Времена быстро менялись, цензура уже перестала быть священной коровой, ее запреты предавались гласности и отменялись. Союз писателей пытался идти в ногу со временем, добивался издания запрещенных книг. Я пообещал, что передам этот скандальный случай на рассмотрение секретариата — ведь неизданный очерк для публициста ничуть не меньшая потеря, чем роман для прозаика. «Валите на газету, сколько хотите, — сказал мне Изюмов, — но ни слова о постороннем вмешательстве». — «Значит, постороннее все-таки было?!» — поймал я его на слове. «Это вы сказали, не я», — холодно подытожил Юрий Петрович, и на том разговор окончился. В его глазах я прочел страх от того, что кто-то вдруг узнает имя звонившего: шишка, как видно, была не из мелких, а в новых условиях бросала тень на того, кто ей рабски решил подчиниться.

Что же их так напугало, тогдашних хозяев жизни, державших в узде любое свободное слово? Ведь даже темы, которая всегда была для них костью в горле, — темы нацистского геноцида, еврейских страданий под пятой оккупантов — даже ее я избежал, чтобы открыть очерку путь на газетную полосу.
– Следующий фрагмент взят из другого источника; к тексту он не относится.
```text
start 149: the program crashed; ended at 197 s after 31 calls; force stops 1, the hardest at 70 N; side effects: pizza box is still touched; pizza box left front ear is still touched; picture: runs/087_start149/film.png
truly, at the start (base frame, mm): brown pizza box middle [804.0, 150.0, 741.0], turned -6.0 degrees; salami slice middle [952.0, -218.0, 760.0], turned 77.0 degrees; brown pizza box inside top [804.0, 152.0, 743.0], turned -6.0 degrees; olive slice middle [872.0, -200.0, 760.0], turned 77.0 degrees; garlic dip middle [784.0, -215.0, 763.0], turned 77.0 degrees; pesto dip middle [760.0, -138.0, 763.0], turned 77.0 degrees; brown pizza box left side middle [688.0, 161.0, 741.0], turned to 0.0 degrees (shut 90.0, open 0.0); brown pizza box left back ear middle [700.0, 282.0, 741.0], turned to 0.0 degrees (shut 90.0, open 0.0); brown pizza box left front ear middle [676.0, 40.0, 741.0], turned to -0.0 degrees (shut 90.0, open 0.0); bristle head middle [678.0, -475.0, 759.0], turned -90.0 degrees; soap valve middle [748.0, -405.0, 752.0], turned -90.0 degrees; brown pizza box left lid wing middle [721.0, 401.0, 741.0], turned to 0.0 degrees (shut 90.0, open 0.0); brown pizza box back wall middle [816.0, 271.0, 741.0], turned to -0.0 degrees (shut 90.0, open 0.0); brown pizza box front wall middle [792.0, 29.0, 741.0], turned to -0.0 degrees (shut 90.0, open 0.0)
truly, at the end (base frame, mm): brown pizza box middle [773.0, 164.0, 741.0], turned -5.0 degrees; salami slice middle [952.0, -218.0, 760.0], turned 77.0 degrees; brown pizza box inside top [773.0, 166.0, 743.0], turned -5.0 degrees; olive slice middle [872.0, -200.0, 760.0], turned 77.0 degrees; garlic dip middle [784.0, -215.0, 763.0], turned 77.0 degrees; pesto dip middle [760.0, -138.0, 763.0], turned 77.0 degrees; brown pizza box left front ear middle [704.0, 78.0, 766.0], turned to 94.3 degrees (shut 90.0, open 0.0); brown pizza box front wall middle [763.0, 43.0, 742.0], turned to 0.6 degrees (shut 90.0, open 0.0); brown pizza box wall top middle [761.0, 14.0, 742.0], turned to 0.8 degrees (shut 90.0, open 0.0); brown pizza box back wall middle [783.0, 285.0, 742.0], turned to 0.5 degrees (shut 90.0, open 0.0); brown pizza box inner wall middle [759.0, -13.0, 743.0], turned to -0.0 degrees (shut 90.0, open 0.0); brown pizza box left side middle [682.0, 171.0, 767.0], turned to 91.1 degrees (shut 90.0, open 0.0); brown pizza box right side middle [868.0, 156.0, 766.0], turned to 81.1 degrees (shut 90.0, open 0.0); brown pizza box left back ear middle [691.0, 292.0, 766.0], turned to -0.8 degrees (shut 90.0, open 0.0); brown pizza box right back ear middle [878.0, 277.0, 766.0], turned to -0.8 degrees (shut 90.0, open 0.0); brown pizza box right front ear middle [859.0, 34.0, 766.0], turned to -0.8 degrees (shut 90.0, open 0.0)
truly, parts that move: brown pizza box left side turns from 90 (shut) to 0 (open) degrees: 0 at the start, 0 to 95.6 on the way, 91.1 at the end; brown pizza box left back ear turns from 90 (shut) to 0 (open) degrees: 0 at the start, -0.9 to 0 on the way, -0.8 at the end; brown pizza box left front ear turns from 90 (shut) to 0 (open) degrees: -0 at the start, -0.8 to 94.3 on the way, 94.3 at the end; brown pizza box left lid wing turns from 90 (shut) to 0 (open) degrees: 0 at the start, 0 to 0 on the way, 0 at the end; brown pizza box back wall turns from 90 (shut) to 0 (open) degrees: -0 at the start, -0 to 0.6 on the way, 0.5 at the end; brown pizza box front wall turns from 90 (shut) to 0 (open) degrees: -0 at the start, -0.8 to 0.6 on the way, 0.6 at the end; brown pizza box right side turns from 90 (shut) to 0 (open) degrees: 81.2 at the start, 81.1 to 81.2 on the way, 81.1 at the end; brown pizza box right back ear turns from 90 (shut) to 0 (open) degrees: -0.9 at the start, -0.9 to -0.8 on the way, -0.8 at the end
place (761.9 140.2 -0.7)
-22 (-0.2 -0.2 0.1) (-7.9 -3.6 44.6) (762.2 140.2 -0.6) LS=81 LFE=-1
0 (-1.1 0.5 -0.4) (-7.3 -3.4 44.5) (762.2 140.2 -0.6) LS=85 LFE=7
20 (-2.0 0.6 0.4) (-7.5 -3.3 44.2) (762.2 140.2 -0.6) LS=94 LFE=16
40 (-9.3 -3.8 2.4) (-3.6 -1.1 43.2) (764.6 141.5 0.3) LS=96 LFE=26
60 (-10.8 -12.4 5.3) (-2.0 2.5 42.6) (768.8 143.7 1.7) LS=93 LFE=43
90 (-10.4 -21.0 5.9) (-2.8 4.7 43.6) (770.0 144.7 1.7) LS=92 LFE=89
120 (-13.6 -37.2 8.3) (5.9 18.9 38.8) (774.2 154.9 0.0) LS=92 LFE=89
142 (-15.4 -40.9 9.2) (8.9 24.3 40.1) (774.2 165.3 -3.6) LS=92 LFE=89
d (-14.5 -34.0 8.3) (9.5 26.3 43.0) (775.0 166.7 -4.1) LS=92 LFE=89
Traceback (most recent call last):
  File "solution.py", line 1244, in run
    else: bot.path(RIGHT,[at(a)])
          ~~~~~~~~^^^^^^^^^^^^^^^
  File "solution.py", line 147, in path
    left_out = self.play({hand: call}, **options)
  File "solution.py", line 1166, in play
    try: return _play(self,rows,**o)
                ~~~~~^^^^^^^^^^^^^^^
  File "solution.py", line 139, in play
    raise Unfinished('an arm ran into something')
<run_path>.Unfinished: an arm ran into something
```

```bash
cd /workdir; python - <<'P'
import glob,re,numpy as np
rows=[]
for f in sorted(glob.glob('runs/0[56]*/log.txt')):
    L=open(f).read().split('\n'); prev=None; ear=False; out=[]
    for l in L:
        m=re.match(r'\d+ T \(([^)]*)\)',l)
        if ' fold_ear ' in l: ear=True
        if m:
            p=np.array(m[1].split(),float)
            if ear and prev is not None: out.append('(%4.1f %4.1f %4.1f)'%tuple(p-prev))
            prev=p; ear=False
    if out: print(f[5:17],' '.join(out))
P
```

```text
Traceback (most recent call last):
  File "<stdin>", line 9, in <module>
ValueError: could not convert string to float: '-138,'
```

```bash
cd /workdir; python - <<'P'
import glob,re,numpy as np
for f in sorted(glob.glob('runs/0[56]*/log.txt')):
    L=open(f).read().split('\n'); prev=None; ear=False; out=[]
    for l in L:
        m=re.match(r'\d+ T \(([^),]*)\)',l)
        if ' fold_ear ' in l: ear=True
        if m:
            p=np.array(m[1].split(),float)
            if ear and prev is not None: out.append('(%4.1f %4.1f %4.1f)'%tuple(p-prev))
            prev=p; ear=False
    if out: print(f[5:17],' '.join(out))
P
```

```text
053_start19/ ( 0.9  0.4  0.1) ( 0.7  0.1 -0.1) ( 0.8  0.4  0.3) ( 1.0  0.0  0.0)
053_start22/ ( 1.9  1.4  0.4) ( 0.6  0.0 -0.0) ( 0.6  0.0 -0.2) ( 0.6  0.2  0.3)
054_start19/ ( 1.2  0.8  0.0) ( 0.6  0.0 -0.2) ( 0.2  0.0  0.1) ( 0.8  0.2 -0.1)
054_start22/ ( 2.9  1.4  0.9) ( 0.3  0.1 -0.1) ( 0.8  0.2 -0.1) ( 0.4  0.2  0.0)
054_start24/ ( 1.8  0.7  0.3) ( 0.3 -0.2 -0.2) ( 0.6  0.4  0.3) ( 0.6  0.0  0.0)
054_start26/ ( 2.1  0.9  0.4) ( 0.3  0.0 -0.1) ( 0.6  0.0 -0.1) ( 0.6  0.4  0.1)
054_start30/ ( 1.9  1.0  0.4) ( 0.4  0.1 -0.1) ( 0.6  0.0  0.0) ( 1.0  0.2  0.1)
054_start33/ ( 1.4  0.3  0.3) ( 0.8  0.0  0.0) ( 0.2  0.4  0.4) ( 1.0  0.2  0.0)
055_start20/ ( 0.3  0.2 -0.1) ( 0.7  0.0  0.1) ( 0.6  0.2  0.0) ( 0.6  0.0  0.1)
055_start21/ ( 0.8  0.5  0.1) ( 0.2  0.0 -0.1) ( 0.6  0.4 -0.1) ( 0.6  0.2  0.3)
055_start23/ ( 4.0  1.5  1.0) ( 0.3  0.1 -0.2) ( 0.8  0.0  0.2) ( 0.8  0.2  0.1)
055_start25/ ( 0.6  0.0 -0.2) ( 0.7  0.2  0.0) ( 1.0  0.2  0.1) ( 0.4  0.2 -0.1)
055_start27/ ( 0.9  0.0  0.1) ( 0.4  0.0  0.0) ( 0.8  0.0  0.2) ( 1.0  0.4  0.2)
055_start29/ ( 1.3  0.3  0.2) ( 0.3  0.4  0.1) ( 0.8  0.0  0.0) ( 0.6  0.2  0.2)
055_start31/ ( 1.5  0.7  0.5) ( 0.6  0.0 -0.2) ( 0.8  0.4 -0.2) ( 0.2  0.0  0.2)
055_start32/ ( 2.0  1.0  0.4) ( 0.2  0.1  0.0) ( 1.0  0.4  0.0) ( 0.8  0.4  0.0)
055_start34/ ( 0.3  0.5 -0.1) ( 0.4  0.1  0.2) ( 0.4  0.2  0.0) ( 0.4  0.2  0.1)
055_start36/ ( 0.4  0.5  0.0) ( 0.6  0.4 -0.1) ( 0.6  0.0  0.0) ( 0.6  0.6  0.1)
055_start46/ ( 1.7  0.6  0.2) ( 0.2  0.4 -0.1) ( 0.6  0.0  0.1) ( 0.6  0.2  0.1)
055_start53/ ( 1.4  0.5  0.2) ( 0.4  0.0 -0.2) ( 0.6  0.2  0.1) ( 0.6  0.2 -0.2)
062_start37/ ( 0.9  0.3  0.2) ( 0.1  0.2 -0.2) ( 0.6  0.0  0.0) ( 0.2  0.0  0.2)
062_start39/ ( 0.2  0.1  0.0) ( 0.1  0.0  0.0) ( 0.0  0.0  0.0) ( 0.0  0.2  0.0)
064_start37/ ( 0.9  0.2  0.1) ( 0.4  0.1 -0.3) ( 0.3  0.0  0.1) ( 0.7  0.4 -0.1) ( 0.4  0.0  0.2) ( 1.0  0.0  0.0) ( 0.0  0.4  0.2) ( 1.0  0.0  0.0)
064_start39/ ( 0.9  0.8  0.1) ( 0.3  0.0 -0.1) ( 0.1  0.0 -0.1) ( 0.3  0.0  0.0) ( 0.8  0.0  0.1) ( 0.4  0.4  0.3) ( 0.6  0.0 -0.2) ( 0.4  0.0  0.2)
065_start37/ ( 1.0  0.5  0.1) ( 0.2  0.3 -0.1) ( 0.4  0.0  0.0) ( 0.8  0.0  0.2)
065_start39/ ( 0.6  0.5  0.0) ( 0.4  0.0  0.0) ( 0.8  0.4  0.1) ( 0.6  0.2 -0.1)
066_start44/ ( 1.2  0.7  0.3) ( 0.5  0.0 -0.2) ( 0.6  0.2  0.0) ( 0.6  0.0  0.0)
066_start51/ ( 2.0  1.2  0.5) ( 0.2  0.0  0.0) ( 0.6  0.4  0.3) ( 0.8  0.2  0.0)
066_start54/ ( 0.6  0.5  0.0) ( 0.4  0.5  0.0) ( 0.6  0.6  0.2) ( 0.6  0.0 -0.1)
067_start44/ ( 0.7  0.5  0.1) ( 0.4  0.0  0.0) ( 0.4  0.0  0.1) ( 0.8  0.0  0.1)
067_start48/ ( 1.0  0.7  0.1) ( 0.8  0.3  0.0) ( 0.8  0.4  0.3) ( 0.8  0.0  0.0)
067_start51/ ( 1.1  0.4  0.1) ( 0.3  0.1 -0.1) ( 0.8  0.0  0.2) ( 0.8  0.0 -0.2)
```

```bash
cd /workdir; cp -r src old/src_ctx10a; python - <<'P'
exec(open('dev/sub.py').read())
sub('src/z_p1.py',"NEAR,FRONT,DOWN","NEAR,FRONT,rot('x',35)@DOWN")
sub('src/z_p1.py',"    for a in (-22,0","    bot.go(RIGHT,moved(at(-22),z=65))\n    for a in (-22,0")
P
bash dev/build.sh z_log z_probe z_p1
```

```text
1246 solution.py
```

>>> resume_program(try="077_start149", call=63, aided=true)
Значит, были причины еще более веские. Возможно, концовка?.. Прозрачный намек на то, что за «частным случаем» стоит явление, что причины его куда «более общие и ядовитые», нежели те, что лежат на поверхности? Но тогда, на худой конец, могли бы снять не весь очерк, а только эту концовку, кастрировать мысль, что бывало не раз и к чему я уже привык. В таких случаях меня утешало, что позиция автора все равно очевидна, а факты достаточно красноречиво говорят сами за себя. Особо упорствовать я бы не стал. Согласился бы на сокращения, лишь бы очерк увидел свет.

Такой возможности мне не оставили.

Разговор с Чаковским никакого результата не дал. Сначала он загорелся: как это так, материал сняли прямо из номера, а ему — главному редактору! — даже не сообщили?! Потом, узнав всю подоплеку от своего первого зама, сразу остыл: звонил, стало быть, такой влиятельный чин, что спорить с ним не имело ни малейшего смысла. А я не унимался, качал права, требовал объяснений. В совсем недавние времена за такую назойливость мне бы просто указали на дверь — теперь предстояло найти другие подходы, чтобы автор умерил свой гнев. Они и нашли — эта находка повергла меня в отчаяние: циничная ловкость гонителей поистине не знала границ.

Один весьма приближенный к начальству товарищ доверительно мне сообщил, что в точности знает разгадку. Не по слухам, а прямо из первых рук. Из кабинетов, вход в которые был мне заказан. Там он будто бы и узнал, что не кто иной, как сам Андрей попросил вмешаться своих высоких друзей, чтобы торпедировать очерк, — тогда лавры гражданского подвига достанутся ему одному.